Rahab s’était assise au bord de la piscine et battait l’eau de ses pieds.

— Venez vous asseoir près de moi, reprit Katie. Prenez le « big bang » de l’univers, à la limite. Qu’y a-t-il au-delà de cette limite où la fuite vers le rouge a une magnitude qui signifie que la vitesse d’expansion de l’univers équivaut à celle de la lumière ?

Je répondis d’un ton plutôt sec :

— Votre question hypothétique, Katie, manque de sens. Je me suis plus ou moins penché sur des notions aussi aberrantes que celle de « big bang » et d’« univers en expansion » car un prédicateur de l’Evangile doit être au fait de telles théories s’il veut être capable de les réfuter. Les deux que vous venez de mentionner impliquent une durée de temps impossible, impossible parce que le monde a été créé il y a six mille ans environ. Je dis « environ » car la date de la création est difficile à déterminer avec exactitude et aussi parce que j’ai quelques doutes à ce propos. Mais disons six mille ans… et non pas des milliards d’années comme osent le prétendre les partisans du « big bang ».

— Alec… votre univers est âgé d’environ vingt-trois milliards d’années.

Je fus sur le point de répliquer mais je me tus. Je ne pouvais contredire aussi grossièrement mon hôtesse.

Elle ajouta :

— Et votre univers a été créé en 4004 avant Jésus-Christ.

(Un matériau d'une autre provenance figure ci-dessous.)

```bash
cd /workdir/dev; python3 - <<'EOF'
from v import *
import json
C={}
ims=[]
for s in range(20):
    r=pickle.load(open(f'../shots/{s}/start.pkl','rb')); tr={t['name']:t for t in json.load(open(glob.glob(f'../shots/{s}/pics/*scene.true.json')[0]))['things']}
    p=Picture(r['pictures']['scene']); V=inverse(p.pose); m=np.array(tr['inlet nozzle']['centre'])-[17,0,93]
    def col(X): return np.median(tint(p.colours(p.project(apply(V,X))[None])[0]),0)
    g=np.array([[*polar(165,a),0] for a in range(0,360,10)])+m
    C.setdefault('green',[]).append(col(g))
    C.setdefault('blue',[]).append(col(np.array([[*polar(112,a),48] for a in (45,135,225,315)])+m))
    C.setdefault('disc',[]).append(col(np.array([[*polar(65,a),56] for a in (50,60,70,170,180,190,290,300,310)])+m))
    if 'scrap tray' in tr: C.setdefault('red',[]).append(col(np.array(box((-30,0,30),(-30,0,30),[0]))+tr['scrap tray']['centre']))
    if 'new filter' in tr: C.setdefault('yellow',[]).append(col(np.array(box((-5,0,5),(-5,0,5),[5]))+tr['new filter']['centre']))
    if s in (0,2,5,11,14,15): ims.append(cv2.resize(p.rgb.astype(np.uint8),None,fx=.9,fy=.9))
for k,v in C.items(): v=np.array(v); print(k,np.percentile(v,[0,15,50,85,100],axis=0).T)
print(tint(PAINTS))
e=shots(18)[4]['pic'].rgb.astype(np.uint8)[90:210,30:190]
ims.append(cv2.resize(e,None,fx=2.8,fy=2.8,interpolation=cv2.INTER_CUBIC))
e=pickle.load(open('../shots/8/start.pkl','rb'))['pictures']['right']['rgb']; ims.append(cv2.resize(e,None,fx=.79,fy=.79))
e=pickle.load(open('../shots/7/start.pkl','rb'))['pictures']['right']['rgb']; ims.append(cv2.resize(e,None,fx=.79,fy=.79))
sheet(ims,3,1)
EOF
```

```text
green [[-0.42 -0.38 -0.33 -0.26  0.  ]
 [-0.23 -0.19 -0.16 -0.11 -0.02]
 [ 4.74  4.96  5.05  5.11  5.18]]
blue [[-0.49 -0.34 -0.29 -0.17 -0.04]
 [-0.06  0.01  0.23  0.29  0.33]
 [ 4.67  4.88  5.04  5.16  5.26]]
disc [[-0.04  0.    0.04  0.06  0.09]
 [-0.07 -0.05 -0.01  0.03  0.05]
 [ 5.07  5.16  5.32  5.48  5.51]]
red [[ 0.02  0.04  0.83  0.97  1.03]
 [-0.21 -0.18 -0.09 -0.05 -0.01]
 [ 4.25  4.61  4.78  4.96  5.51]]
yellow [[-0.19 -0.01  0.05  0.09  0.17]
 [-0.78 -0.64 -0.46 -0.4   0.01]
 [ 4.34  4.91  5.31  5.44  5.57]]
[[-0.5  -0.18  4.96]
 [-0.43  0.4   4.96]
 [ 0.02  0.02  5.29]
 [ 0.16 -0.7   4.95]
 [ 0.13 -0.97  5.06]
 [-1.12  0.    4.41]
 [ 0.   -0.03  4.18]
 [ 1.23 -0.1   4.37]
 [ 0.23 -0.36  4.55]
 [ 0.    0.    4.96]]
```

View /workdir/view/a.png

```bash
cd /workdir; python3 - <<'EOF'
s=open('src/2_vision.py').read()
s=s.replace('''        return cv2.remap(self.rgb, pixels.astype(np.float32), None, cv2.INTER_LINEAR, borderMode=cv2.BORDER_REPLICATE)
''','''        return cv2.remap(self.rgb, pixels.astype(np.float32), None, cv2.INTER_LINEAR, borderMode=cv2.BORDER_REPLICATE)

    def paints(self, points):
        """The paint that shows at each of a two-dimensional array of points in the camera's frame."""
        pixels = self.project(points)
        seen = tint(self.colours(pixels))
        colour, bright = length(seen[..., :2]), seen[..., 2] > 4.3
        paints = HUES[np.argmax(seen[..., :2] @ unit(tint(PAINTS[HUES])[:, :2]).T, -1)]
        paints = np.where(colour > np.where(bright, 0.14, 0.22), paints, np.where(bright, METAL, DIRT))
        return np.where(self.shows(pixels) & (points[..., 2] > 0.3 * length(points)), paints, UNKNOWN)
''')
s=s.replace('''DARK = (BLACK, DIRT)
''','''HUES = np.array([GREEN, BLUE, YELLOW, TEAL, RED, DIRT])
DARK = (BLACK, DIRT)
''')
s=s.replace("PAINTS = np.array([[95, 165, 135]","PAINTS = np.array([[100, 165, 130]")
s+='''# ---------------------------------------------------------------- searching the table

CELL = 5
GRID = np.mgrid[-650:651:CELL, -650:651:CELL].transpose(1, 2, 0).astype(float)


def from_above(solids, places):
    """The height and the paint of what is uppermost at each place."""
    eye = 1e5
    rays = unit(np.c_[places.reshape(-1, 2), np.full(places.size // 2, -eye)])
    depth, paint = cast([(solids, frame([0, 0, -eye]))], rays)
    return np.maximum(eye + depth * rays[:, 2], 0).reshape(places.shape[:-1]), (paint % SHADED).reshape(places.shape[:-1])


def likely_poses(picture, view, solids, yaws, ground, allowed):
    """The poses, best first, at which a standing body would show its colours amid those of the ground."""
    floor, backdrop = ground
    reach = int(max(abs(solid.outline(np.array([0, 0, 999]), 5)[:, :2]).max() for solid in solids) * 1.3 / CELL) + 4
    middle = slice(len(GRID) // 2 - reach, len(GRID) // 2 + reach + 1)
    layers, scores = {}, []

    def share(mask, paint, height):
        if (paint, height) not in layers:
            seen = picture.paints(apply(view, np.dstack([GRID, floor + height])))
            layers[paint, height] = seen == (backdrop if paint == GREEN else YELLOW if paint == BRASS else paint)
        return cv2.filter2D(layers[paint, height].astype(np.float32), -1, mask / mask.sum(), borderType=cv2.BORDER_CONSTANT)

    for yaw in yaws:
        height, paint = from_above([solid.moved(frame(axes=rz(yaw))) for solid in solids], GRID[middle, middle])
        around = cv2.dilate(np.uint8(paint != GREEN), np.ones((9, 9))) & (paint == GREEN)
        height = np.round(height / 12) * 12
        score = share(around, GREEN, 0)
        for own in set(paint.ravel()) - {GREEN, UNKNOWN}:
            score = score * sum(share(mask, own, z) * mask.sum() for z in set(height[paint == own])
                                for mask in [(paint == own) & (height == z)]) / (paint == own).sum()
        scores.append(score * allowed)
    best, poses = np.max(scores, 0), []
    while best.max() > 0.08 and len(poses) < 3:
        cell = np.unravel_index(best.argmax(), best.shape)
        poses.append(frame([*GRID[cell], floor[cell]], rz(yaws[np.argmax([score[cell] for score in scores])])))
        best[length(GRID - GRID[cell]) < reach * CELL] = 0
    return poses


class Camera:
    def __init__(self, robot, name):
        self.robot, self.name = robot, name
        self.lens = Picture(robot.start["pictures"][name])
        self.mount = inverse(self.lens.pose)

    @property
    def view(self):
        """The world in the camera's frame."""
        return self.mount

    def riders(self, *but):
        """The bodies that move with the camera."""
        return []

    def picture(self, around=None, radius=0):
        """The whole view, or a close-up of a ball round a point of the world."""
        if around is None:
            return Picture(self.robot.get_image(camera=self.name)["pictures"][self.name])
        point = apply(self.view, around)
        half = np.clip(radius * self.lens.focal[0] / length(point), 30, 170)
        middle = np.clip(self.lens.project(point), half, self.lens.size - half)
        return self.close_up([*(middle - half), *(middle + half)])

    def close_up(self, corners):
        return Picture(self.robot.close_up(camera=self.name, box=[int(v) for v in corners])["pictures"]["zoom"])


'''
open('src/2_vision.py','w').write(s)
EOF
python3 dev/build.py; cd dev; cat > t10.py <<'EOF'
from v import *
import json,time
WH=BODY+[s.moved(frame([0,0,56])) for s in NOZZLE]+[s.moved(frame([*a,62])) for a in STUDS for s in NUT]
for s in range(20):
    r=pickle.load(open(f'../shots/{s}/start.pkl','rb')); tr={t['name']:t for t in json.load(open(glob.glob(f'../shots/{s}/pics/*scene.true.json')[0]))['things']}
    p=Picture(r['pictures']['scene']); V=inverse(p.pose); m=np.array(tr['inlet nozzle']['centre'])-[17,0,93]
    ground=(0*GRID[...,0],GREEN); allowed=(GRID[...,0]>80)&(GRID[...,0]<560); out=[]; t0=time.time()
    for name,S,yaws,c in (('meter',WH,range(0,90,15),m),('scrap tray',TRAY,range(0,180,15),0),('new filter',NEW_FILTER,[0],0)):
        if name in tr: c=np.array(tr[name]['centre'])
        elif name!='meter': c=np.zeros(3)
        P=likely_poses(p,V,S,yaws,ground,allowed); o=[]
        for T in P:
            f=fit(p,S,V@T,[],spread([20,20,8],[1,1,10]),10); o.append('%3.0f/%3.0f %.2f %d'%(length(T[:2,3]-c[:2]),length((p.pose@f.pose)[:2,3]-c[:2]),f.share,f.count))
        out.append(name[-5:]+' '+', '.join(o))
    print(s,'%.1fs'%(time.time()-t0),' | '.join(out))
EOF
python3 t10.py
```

Je restai immobile à contempler l’eau assez longtemps pour que Sybil refasse surface en nous éclaboussant.

— Eh bien, Alec ?

— Je n’ai plus rien à dire.

— Rappelez-vous bien ce que j’ai dit. Je n’ai pas dit que le monde avait été créé il y a vingt-trois milliards d’années, mais seulement que c’était son âge. Il a été créé vieux. Avec des fossiles dans le sol et des cratères sur la lune, toutes traces évidentes d’un âge avancé. Il a été créé ainsi par Yahvé, parce que cela L’amusait, simplement. Il s’est trouvé un savant pour dire : « Dieu ne joue pas aux dés avec l’univers ». Ce n’est malheureusement pas vrai. Yahvé joue bel et bien avec des dés pipés… pour tromper Ses créatures.

— Pourquoi ferait-Il ça ?

— Lucifer prétend que c’est uniquement parce qu’il est un artiste sans talent, du genre qui change constamment d’idée et qui gratte sa toile. Et un plaisantin incorrigible. Mais je n’ai pas à émettre d’opinion : ce n’est pas de mon niveau. Et Lucifer a des préjugés à l’encontre de Son Frère : je pense que c’est évident. Mais vous n’avez pas remarqué ce qu’il y a de plus surprenant.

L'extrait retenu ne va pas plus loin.